In answer to the question: why do languages disappear?, Janson replies: Politics. ''If the speakers almost always think it is a bad thing that their language dies, are there other people who want to murder it? The answer is yes, in many cases at least. In all states there are governments, and the great majority of governments believe it is an advantage to the country if there are few ethnic groups and few languages'' (p. 248).
And true to his word, every example he has given of a language disappearing has been attributed to political clout. Perhaps it would be astute to remember that not all social decisions are based on political pressure from a nasty political power as implied in the quote above. It seems that Janson wants to see too much political power here. In further paragraphs he implies that political drive for power will continue to drive small languages into oblivion: ''Probably it does not matter very much what researchers do or do not do. Under the social and economic conditions that prevail today languages will continue to disappear'' (p. 250). The conclusion seems to be that greedy governments are leading to the wholesale extermination of small languages. However, while it may be more visible today, it seems highly unlikely that these people gain no personal benefit by adopting a different language. Janson does mention the fact that parents see a vested interest in teaching their children a more esteemed language and in adopting one themselves. But the implication of a political greed and evil intent on the side of the esteemed language itself is slightly exaggerated.

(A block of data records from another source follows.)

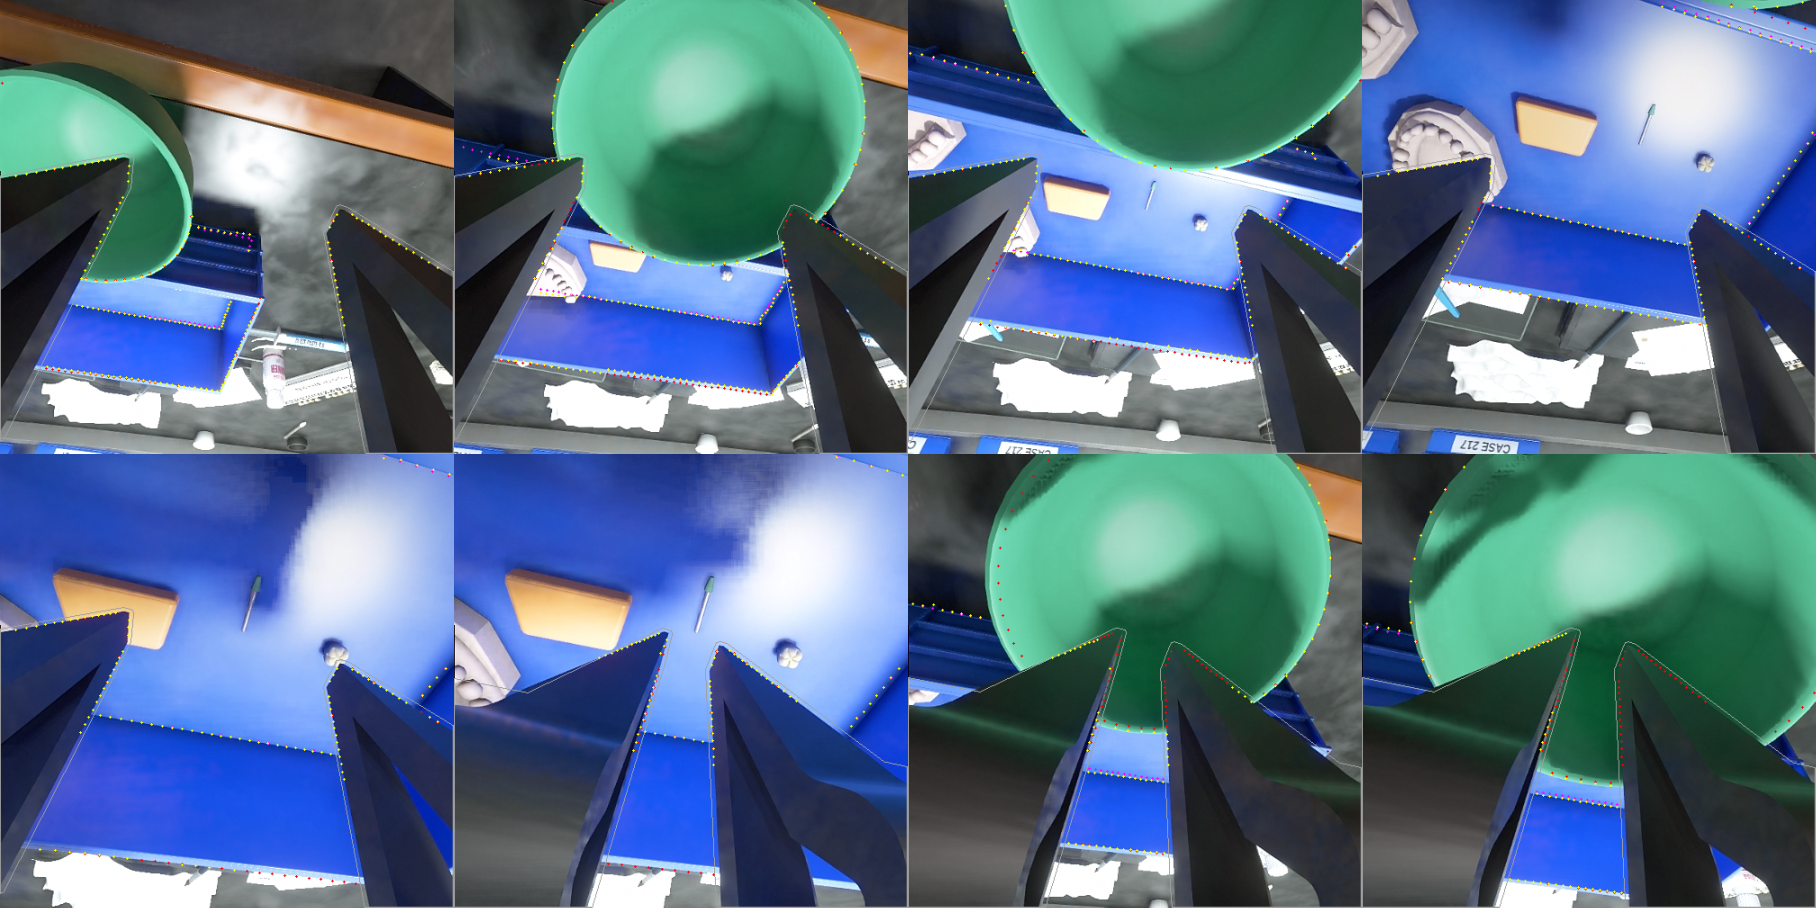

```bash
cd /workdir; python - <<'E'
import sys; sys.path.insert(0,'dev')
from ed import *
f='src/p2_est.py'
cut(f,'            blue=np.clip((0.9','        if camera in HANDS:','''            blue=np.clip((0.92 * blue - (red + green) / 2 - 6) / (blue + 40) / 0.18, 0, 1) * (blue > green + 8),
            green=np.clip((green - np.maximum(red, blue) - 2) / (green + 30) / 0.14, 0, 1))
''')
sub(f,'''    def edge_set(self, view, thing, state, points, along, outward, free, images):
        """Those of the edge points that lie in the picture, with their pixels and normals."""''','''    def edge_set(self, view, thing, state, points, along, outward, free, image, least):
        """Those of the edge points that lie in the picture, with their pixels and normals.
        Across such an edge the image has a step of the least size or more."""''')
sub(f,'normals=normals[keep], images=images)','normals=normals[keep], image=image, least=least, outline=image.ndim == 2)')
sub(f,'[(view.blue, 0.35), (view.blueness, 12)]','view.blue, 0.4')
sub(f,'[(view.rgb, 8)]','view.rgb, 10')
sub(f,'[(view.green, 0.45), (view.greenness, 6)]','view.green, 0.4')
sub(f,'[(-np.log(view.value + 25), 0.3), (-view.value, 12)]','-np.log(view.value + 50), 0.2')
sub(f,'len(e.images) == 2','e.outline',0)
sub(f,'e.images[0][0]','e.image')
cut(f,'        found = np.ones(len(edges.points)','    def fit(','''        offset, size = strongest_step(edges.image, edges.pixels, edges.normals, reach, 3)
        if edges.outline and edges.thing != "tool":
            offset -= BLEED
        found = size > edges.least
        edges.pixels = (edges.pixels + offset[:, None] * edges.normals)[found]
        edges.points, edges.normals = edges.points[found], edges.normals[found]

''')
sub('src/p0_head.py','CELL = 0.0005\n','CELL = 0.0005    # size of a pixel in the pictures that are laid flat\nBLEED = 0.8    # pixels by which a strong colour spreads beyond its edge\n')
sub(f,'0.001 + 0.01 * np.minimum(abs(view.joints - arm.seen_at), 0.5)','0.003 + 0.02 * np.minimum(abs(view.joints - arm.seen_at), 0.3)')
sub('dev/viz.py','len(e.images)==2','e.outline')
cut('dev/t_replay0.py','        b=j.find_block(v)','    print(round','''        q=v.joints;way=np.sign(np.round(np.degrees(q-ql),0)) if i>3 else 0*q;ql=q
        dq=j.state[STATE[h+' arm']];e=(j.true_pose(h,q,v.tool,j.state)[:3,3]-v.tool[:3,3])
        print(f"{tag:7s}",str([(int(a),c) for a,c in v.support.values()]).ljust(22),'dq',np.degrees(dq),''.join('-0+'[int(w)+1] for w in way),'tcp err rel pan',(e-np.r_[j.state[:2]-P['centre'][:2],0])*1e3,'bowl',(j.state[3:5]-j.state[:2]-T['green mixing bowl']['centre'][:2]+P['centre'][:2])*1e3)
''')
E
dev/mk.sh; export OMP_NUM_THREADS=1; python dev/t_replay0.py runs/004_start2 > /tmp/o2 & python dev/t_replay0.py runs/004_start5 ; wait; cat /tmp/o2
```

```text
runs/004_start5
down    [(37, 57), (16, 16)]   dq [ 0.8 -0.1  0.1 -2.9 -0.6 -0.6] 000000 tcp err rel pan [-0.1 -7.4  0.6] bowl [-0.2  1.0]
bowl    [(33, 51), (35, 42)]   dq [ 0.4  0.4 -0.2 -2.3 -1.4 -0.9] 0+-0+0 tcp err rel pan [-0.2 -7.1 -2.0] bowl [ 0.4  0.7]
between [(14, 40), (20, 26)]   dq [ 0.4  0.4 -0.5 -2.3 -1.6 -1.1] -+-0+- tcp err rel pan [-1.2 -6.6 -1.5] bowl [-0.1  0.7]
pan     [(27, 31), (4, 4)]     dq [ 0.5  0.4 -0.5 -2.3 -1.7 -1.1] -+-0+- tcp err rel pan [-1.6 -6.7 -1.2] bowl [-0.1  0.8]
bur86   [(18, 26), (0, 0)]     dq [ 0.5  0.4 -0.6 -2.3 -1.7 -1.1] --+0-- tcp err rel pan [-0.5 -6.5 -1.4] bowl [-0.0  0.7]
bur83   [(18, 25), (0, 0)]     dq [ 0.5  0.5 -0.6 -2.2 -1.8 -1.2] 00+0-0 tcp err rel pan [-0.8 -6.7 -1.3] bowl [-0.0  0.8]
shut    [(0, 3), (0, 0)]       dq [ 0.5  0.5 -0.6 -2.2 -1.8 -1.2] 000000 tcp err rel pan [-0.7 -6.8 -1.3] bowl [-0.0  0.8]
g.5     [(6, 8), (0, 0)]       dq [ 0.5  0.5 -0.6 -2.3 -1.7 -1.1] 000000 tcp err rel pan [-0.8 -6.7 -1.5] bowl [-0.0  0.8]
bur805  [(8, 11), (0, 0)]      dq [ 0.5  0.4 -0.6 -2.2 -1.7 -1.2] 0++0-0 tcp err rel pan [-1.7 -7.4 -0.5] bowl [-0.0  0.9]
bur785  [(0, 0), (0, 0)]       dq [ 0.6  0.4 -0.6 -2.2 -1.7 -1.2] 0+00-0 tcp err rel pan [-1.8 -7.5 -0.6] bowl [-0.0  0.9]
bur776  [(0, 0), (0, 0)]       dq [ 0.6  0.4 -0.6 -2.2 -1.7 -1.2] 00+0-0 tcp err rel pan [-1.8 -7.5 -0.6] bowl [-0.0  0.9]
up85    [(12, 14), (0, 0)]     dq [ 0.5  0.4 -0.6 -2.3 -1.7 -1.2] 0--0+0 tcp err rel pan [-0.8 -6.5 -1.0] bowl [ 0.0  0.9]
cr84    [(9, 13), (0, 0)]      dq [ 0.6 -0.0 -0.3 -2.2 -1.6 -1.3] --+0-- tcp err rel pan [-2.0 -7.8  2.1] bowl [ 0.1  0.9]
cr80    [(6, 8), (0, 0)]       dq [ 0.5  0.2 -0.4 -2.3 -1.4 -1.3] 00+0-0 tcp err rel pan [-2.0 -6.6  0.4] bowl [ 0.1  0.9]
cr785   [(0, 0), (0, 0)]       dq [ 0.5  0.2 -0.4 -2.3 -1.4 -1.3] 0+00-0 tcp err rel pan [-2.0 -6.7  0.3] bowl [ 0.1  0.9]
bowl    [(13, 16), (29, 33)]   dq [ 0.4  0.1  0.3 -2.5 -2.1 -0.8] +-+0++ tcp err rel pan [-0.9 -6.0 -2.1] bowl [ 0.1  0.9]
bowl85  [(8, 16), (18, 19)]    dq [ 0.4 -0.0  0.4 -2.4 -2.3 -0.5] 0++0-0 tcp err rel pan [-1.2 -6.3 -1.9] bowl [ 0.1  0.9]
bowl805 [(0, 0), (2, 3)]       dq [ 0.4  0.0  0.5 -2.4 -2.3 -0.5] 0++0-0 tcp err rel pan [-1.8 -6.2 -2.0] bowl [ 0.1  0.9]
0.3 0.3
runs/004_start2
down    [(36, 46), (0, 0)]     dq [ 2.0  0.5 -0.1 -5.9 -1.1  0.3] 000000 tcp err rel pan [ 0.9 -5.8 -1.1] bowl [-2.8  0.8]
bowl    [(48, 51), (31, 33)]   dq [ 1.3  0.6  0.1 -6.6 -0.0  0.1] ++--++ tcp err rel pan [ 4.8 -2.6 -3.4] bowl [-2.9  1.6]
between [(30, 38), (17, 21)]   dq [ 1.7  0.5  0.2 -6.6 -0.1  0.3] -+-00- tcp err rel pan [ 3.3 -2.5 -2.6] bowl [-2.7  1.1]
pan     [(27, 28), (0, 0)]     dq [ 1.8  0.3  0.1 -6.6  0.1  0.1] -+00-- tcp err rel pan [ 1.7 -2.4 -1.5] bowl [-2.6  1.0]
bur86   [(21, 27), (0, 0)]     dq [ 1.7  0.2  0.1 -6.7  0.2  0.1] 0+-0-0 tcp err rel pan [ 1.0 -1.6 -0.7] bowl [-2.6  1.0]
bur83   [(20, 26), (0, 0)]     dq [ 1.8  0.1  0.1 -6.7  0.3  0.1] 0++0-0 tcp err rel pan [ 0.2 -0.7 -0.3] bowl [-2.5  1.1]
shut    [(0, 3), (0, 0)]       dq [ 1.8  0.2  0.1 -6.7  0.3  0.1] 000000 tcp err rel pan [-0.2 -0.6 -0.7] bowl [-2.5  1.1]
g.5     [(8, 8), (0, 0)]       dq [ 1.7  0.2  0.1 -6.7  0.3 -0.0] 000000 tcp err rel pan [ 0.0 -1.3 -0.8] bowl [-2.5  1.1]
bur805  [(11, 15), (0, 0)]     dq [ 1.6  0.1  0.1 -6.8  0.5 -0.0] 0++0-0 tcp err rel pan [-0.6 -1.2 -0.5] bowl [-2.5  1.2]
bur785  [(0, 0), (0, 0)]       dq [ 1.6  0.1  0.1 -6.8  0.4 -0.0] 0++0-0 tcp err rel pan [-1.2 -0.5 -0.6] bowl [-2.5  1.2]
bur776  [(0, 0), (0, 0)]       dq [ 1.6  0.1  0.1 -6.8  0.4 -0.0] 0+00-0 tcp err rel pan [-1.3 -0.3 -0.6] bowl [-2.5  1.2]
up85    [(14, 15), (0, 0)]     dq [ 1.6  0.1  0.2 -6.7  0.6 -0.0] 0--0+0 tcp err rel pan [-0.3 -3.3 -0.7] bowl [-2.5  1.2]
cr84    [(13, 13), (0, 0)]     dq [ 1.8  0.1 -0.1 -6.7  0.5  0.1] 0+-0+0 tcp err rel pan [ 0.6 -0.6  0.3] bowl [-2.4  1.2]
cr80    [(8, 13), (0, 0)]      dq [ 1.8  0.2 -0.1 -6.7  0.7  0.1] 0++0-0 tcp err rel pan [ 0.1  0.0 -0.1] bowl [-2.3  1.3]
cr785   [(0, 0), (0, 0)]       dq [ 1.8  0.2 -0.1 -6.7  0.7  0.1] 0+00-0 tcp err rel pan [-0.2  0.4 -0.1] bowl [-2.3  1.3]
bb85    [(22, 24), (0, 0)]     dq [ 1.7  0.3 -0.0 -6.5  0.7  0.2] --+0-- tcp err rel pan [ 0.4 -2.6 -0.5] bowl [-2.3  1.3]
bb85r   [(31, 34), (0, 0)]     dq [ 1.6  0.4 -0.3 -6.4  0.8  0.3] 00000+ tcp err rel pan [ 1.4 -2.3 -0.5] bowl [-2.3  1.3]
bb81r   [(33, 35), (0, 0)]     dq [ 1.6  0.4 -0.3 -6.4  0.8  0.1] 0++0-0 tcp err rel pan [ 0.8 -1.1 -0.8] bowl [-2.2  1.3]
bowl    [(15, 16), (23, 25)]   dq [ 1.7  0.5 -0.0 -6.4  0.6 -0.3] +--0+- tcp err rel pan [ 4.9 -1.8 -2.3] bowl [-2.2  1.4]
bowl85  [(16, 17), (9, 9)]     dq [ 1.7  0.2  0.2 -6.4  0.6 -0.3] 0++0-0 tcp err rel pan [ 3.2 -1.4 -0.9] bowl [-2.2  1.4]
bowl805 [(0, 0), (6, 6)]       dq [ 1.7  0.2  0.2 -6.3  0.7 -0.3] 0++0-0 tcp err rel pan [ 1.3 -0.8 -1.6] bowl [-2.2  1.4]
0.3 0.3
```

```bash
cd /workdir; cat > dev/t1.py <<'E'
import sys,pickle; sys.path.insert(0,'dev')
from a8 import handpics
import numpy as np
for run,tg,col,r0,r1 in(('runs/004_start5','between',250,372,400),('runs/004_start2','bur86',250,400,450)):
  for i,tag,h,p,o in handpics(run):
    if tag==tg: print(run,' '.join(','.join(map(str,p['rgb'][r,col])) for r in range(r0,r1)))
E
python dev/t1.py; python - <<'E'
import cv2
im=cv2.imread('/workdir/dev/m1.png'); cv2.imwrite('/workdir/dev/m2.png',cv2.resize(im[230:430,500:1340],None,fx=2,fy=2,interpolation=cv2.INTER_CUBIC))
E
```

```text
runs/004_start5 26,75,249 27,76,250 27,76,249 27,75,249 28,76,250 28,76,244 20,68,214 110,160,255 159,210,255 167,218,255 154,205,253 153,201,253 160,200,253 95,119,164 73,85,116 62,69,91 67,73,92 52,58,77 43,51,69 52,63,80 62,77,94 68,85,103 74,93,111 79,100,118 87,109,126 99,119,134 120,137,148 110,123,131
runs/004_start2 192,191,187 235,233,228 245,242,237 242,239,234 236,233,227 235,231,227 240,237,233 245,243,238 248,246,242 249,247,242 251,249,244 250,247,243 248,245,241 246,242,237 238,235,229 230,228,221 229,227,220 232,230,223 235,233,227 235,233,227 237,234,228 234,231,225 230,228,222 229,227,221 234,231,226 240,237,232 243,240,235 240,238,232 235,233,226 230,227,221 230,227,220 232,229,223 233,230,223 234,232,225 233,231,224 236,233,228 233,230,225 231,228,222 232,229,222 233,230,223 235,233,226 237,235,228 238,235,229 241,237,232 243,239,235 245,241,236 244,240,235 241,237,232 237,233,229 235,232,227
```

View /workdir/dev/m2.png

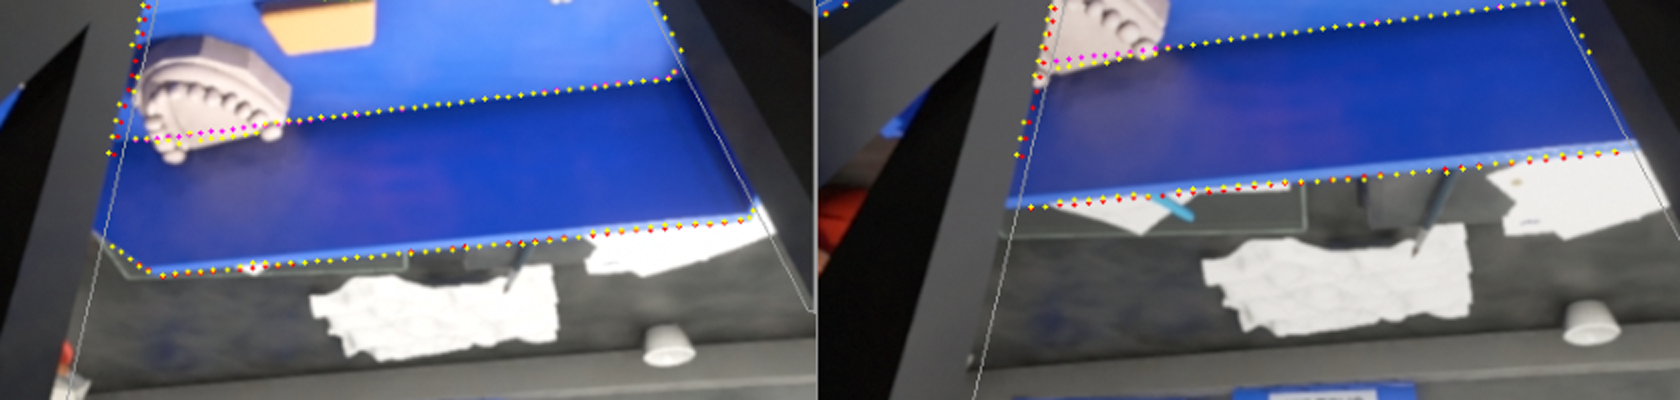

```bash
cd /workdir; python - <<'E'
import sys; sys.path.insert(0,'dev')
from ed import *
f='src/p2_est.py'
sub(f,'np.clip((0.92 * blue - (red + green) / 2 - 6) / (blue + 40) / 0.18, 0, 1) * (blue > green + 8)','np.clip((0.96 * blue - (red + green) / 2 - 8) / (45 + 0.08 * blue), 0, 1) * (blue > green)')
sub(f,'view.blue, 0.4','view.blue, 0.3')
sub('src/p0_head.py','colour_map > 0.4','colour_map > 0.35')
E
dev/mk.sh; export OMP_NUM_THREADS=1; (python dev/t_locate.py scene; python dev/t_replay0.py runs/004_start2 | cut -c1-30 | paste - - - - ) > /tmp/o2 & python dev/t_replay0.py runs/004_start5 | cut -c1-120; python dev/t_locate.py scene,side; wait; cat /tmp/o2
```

The final chapters 12 and 13 talk about English as an international language and ask what will replace it? Janson's main point here is that, although English is very popular and widely used today, its time will come to an end. What language will then be used? Of course, this question has no answer for we cannot know that until it actually happens. Janson recognizes this and discusses various possibilities for the short term (several hundred years). Then, for the two thousand year threshold, Janson predicts that language will look very much like it does today. Janson fianlly takes us to the distant future of two million years and, after pessimistically predicting that a species that has meddled so much with its biosystem has little chance of survival, states that there is little likelihood that language will exist anyway.
CRITICAL ASSESSMENT
This book is appropriate for undergraduate work. It introduces many concepts and synthesizes them into an interesting whole. The book is targeted more towards the general reader, by which I mean that it is not a 'technical' work. The claims made are general and need not be backed up by large sets of data. Sometimes large topics such as Indo-European studies, Pidgins and Creoles and others are covered in a very short space. This may make it more challenging for a person with no linguistic background. There seem to be hints of 'anti-globalization' in the background at points (specifically chapter 11), which are perhaps unnecessary. Finally, Janson makes many observations about how languages develop and change, but no real conclusions are drawn. Perhaps, however, this is due to the nature of the topic itself.
REFERENCE
Renfrew, Colin (1987) Archaeology and Language, London: Cape.